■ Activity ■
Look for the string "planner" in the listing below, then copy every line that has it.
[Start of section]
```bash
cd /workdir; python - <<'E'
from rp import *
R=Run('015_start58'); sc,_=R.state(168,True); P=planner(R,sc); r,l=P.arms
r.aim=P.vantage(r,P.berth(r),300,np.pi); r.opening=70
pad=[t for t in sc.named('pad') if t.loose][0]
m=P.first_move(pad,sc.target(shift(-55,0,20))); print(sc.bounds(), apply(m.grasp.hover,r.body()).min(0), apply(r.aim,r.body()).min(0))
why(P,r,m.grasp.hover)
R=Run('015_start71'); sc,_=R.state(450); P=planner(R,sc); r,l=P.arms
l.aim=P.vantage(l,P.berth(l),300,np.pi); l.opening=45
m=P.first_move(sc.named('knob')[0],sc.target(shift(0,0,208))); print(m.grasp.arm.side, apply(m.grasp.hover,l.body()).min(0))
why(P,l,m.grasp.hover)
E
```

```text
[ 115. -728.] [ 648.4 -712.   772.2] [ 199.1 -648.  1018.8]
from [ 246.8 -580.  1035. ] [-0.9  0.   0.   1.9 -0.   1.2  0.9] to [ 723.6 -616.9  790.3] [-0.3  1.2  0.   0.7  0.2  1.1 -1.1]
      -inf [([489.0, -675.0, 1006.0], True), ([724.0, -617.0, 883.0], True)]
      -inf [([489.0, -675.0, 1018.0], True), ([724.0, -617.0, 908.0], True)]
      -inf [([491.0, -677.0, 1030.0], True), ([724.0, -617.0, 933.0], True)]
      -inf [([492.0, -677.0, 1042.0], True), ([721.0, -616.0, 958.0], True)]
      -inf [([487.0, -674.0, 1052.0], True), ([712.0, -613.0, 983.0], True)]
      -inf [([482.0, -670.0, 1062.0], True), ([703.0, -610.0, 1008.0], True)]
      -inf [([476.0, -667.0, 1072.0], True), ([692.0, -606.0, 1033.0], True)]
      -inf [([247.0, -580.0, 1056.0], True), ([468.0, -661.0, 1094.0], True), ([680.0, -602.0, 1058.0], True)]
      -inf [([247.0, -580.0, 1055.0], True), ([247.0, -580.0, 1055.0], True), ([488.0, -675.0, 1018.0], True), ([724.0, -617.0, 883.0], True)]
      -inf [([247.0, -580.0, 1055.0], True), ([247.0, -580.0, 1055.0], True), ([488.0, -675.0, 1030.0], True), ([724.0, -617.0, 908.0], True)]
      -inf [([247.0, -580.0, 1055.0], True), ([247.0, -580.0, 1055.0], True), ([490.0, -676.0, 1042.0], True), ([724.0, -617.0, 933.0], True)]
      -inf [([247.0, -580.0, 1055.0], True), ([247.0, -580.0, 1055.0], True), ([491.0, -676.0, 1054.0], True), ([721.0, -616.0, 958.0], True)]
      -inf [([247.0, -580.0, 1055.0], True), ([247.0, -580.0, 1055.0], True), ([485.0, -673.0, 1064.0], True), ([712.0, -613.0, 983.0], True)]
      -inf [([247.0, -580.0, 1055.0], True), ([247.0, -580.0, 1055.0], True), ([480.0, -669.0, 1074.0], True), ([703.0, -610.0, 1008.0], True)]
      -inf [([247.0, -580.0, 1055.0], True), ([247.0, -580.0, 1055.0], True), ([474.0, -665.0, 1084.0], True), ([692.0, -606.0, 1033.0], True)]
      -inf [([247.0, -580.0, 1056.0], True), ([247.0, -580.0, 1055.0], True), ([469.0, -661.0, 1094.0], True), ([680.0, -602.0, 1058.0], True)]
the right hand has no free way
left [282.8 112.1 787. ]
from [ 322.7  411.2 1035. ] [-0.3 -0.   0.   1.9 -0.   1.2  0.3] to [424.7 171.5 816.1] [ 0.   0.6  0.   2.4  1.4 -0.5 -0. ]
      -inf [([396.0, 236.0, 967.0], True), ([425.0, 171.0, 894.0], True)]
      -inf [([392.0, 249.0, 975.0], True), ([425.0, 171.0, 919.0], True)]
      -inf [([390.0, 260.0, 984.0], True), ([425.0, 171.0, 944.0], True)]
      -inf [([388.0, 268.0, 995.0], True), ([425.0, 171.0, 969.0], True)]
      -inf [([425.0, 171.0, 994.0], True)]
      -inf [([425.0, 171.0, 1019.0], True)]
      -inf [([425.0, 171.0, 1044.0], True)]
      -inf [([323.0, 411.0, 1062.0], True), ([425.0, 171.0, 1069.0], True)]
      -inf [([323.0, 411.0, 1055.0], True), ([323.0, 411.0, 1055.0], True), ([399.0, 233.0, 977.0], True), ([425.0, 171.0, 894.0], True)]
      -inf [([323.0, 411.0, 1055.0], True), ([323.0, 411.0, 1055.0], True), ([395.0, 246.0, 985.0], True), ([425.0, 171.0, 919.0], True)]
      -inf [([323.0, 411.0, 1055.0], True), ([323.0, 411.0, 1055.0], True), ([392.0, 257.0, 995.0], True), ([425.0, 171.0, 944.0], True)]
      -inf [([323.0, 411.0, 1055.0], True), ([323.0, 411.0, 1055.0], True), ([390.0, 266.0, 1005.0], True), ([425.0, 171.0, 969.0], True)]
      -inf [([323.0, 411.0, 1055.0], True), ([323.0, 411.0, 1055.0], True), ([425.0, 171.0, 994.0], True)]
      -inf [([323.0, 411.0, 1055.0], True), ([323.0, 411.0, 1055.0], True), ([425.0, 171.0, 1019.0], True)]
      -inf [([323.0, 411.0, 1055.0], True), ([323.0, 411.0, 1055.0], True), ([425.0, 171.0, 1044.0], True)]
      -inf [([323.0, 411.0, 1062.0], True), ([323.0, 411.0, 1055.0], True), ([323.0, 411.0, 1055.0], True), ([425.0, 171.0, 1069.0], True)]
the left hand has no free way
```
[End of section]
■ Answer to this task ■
R=Run('015_start58'); sc,_=R.state(168,True); P=planner(R,sc); r,l=P.arms
R=Run('015_start71'); sc,_=R.state(450); P=planner(R,sc); r,l=P.arms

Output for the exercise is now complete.